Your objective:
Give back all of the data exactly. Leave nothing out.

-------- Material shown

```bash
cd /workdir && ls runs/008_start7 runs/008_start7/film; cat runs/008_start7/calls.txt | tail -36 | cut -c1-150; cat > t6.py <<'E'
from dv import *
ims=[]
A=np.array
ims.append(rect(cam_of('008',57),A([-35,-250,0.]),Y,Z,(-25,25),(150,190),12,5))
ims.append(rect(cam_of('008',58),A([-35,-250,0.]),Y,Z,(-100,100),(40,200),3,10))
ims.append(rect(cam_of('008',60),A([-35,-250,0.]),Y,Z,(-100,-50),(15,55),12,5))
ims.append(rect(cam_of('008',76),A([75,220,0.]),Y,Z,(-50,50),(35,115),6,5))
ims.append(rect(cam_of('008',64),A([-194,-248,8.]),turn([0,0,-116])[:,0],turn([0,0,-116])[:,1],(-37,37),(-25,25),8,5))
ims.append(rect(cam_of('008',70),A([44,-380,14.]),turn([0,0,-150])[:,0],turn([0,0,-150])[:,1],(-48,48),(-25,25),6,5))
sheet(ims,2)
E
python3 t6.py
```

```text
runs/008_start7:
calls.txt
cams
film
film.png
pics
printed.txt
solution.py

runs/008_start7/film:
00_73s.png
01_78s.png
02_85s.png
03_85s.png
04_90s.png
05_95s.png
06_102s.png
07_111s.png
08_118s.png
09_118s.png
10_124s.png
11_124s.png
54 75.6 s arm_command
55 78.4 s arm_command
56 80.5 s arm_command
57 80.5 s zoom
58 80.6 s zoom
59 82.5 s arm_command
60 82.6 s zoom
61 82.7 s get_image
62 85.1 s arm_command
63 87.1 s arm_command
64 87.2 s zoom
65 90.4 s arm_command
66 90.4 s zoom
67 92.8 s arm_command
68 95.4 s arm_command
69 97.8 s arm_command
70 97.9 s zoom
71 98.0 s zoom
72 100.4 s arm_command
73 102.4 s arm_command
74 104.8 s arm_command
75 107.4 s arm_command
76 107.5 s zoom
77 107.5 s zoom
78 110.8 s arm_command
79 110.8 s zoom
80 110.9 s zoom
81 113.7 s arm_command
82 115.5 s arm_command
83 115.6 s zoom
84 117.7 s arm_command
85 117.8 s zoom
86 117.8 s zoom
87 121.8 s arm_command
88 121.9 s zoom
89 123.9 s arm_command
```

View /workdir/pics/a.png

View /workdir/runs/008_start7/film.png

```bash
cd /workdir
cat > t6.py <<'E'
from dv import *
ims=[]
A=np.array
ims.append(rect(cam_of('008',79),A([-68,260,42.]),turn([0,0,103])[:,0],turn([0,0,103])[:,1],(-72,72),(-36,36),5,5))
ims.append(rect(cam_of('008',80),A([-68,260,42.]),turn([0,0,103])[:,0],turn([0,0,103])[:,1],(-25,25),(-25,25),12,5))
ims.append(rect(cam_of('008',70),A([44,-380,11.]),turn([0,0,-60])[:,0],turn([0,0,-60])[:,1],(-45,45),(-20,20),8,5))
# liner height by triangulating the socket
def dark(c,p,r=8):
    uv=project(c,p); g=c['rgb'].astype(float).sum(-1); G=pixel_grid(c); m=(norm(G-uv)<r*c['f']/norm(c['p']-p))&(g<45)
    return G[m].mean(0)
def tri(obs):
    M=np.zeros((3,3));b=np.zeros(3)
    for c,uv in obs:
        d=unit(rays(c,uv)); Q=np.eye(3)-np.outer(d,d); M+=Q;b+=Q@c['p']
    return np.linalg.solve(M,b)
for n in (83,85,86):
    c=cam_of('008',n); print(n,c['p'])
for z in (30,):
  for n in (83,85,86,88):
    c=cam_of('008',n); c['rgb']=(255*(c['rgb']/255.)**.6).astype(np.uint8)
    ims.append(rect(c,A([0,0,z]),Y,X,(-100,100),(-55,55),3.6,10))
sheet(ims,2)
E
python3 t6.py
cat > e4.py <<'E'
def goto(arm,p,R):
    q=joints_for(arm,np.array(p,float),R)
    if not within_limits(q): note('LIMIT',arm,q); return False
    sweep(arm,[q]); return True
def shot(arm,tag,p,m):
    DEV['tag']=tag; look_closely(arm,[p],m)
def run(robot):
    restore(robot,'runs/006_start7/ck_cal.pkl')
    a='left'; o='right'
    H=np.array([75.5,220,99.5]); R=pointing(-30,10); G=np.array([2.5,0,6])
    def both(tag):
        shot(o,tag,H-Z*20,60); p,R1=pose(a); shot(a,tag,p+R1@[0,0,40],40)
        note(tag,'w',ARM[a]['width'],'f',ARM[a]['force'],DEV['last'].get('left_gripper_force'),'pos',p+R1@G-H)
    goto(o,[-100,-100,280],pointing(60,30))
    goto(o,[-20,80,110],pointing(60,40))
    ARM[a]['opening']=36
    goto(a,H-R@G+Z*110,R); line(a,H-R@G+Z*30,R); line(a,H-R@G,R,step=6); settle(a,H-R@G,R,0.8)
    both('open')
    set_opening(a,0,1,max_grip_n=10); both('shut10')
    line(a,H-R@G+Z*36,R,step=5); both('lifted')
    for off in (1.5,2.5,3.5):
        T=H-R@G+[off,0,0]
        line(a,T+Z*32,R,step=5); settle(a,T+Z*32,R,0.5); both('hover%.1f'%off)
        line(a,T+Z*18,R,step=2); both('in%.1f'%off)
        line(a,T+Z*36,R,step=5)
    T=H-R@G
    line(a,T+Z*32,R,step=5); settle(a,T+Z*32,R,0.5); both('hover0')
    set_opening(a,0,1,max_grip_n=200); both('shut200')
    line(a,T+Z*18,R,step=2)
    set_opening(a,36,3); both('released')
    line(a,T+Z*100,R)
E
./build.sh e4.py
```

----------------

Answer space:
```bash
cd /workdir && ls runs/008_start7 runs/008_start7/film; cat runs/008_start7/calls.txt | tail -36 | cut -c1-150; cat > t6.py <<'E'
from dv import *
ims=[]
A=np.array
ims.append(rect(cam_of('008',57),A([-35,-250,0.]),Y,Z,(-25,25),(150,190),12,5))
ims.append(rect(cam_of('008',58),A([-35,-250,0.]),Y,Z,(-100,100),(40,200),3,10))
ims.append(rect(cam_of('008',60),A([-35,-250,0.]),Y,Z,(-100,-50),(15,55),12,5))
ims.append(rect(cam_of('008',76),A([75,220,0.]),Y,Z,(-50,50),(35,115),6,5))
ims.append(rect(cam_of('008',64),A([-194,-248,8.]),turn([0,0,-116])[:,0],turn([0,0,-116])[:,1],(-37,37),(-25,25),8,5))
ims.append(rect(cam_of('008',70),A([44,-380,14.]),turn([0,0,-150])[:,0],turn([0,0,-150])[:,1],(-48,48),(-25,25),6,5))
sheet(ims,2)
E
python3 t6.py
```

```text
runs/008_start7:
calls.txt
cams
film
film.png
pics
printed.txt
solution.py

runs/008_start7/film:
00_73s.png
01_78s.png
02_85s.png
03_85s.png
04_90s.png
05_95s.png
06_102s.png
07_111s.png
08_118s.png
09_118s.png
10_124s.png
11_124s.png
54 75.6 s arm_command
55 78.4 s arm_command
56 80.5 s arm_command
57 80.5 s zoom
58 80.6 s zoom
59 82.5 s arm_command
60 82.6 s zoom
61 82.7 s get_image
62 85.1 s arm_command
63 87.1 s arm_command
64 87.2 s zoom
65 90.4 s arm_command
66 90.4 s zoom
67 92.8 s arm_command
68 95.4 s arm_command
69 97.8 s arm_command
70 97.9 s zoom
71 98.0 s zoom
72 100.4 s arm_command
73 102.4 s arm_command
74 104.8 s arm_command
75 107.4 s arm_command
76 107.5 s zoom
77 107.5 s zoom
78 110.8 s arm_command
79 110.8 s zoom
80 110.9 s zoom
81 113.7 s arm_command
82 115.5 s arm_command
83 115.6 s zoom
84 117.7 s arm_command
85 117.8 s zoom
86 117.8 s zoom
87 121.8 s arm_command
88 121.9 s zoom
89 123.9 s arm_command
```

View /workdir/pics/a.png

View /workdir/runs/008_start7/film.png

```bash
cd /workdir
cat > t6.py <<'E'
from dv import *
ims=[]
A=np.array
ims.append(rect(cam_of('008',79),A([-68,260,42.]),turn([0,0,103])[:,0],turn([0,0,103])[:,1],(-72,72),(-36,36),5,5))
ims.append(rect(cam_of('008',80),A([-68,260,42.]),turn([0,0,103])[:,0],turn([0,0,103])[:,1],(-25,25),(-25,25),12,5))
ims.append(rect(cam_of('008',70),A([44,-380,11.]),turn([0,0,-60])[:,0],turn([0,0,-60])[:,1],(-45,45),(-20,20),8,5))
# liner height by triangulating the socket
def dark(c,p,r=8):
    uv=project(c,p); g=c['rgb'].astype(float).sum(-1); G=pixel_grid(c); m=(norm(G-uv)<r*c['f']/norm(c['p']-p))&(g<45)
    return G[m].mean(0)
def tri(obs):
    M=np.zeros((3,3));b=np.zeros(3)
    for c,uv in obs:
        d=unit(rays(c,uv)); Q=np.eye(3)-np.outer(d,d); M+=Q;b+=Q@c['p']
    return np.linalg.solve(M,b)
for n in (83,85,86):
    c=cam_of('008',n); print(n,c['p'])
for z in (30,):
  for n in (83,85,86,88):
    c=cam_of('008',n); c['rgb']=(255*(c['rgb']/255.)**.6).astype(np.uint8)
    ims.append(rect(c,A([0,0,z]),Y,X,(-100,100),(-55,55),3.6,10))
sheet(ims,2)
E
python3 t6.py
cat > e4.py <<'E'
def goto(arm,p,R):
    q=joints_for(arm,np.array(p,float),R)
    if not within_limits(q): note('LIMIT',arm,q); return False
    sweep(arm,[q]); return True
def shot(arm,tag,p,m):
    DEV['tag']=tag; look_closely(arm,[p],m)
def run(robot):
    restore(robot,'runs/006_start7/ck_cal.pkl')
    a='left'; o='right'
    H=np.array([75.5,220,99.5]); R=pointing(-30,10); G=np.array([2.5,0,6])
    def both(tag):
        shot(o,tag,H-Z*20,60); p,R1=pose(a); shot(a,tag,p+R1@[0,0,40],40)
        note(tag,'w',ARM[a]['width'],'f',ARM[a]['force'],DEV['last'].get('left_gripper_force'),'pos',p+R1@G-H)
    goto(o,[-100,-100,280],pointing(60,30))
    goto(o,[-20,80,110],pointing(60,40))
    ARM[a]['opening']=36
    goto(a,H-R@G+Z*110,R); line(a,H-R@G+Z*30,R); line(a,H-R@G,R,step=6); settle(a,H-R@G,R,0.8)
    both('open')
    set_opening(a,0,1,max_grip_n=10); both('shut10')
    line(a,H-R@G+Z*36,R,step=5); both('lifted')
    for off in (1.5,2.5,3.5):
        T=H-R@G+[off,0,0]
        line(a,T+Z*32,R,step=5); settle(a,T+Z*32,R,0.5); both('hover%.1f'%off)
        line(a,T+Z*18,R,step=2); both('in%.1f'%off)
        line(a,T+Z*36,R,step=5)
    T=H-R@G
    line(a,T+Z*32,R,step=5); settle(a,T+Z*32,R,0.5); both('hover0')
    set_opening(a,0,1,max_grip_n=200); both('shut200')
    line(a,T+Z*18,R,step=2)
    set_opening(a,36,3); both('released')
    line(a,T+Z*100,R)
E
./build.sh e4.py
```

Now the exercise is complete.